Bimodality may be generated by colonization-extinction metapopulation dynamics associated with a strong rescue effect. This model is appropriate to explain the range structure of a community that is influenced by metapopulation processes, such as dispersal and local extinction. However, it is not robust because the shape of the occupancy frequency distribution generated by this model is highly sensitive
to species immigration and extinction parameters. The metapopulation model does also not explain scale dependence in the occupancy frequency distribution.

===Occupancy probability transition===
The third model that describes bimodality in the occupancy frequency distribution is based on the scaling pattern of occupancy under a self-similar assumption of species distributions (called the occupancy probability transition [OPT] model). The OPT model is based on Harte et al.'s bisection scheme (although not on their probability rule) and the recursion probability of occupancy at different scales. The OPT model has been shown to support two empirical observations:
1. That bimodality is prevalent in interspecific occupancy frequency distributions.
2. that the number of satellite species in the distribution increases towards finer scales.
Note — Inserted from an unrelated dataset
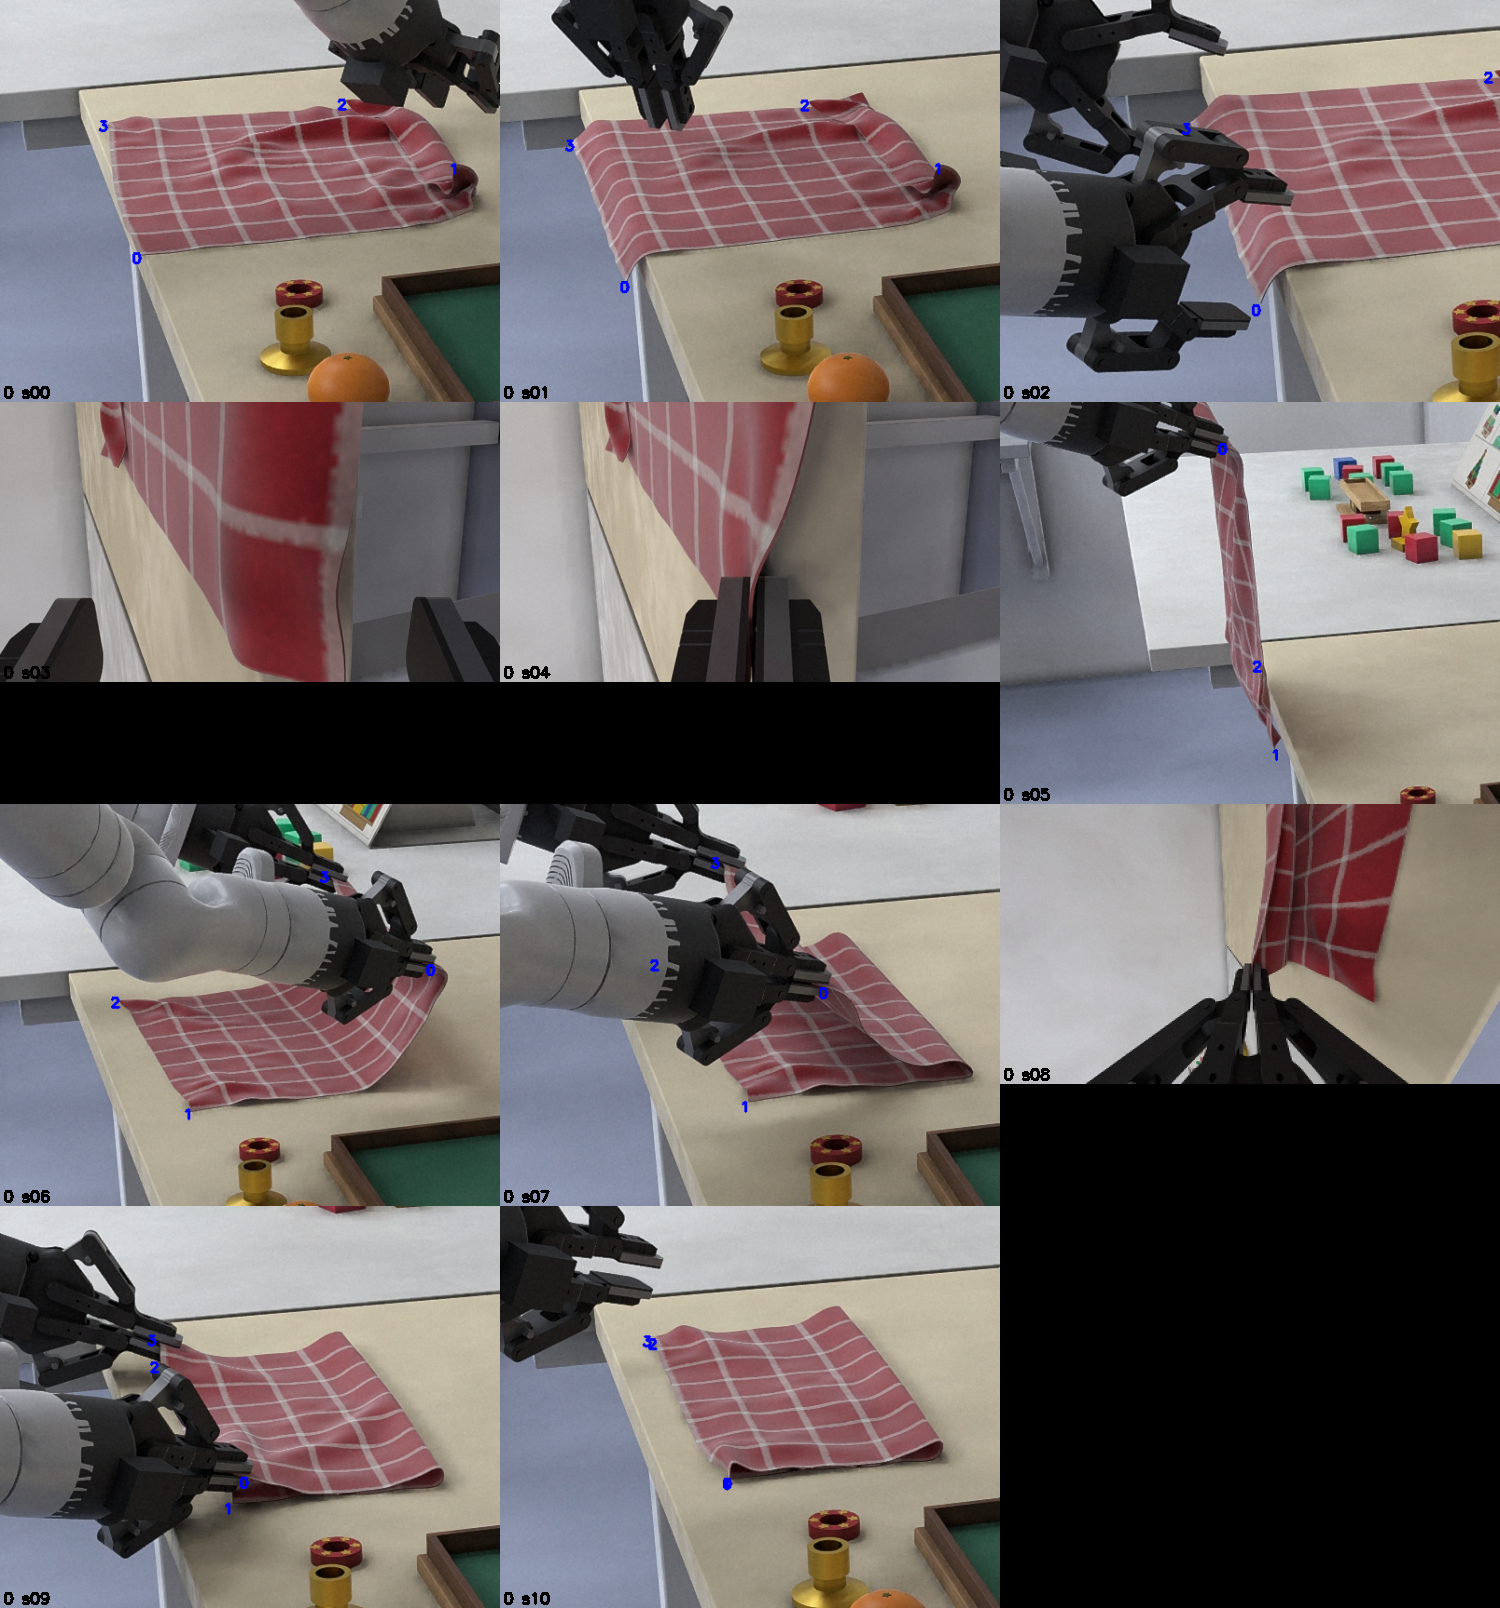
The OPT model demonstrates that the sample grain of a study, sampling adequacy, and the distribution of species saturation coefficients (a measure of the fractal dimensionality of a species distribution) in a community are together largely able to explain the patterns commonly found in empirical occupancy distributions. Hui and McGeoch (2007) further show that the self-similarity in species distributions breaks down according to a power relationship with spatial scales, and we therefore adopt a power-scaling assumption for modeling species occupancy distributions. The bimodality in occupancy frequency distributions that is common in species communities, is confirmed to a result for certain mathematical and statistical properties of the probability distribution of occupancy. The results thus demonstrate that the use of the bisection method in combination with a power-scaling assumption is more appropriate for modeling species distributions than the use of a self-similarity assumption, particularly at fine scales. This model further provokes the Harte-Maddux debate: Harte et al. demonstrated that the power law form of the species–area relationship may be derived from a bisected, self-similar landscape and a community-level probability rule. However, Maddux showed that this self-similarity model generates biologically unrealistic predictions. Hui and McGeoch (2008) resolve the Harte–Maddux debate by demonstrating that the problems identified by Maddux result from an assumption that the probability of occurrence of a species at one scale is independent of its probability of occurrence at the next, and further illustrate the importance of considering patterns of species co-occurrence, and the way in which species occupancy patterns change with scale, when modeling species distributions.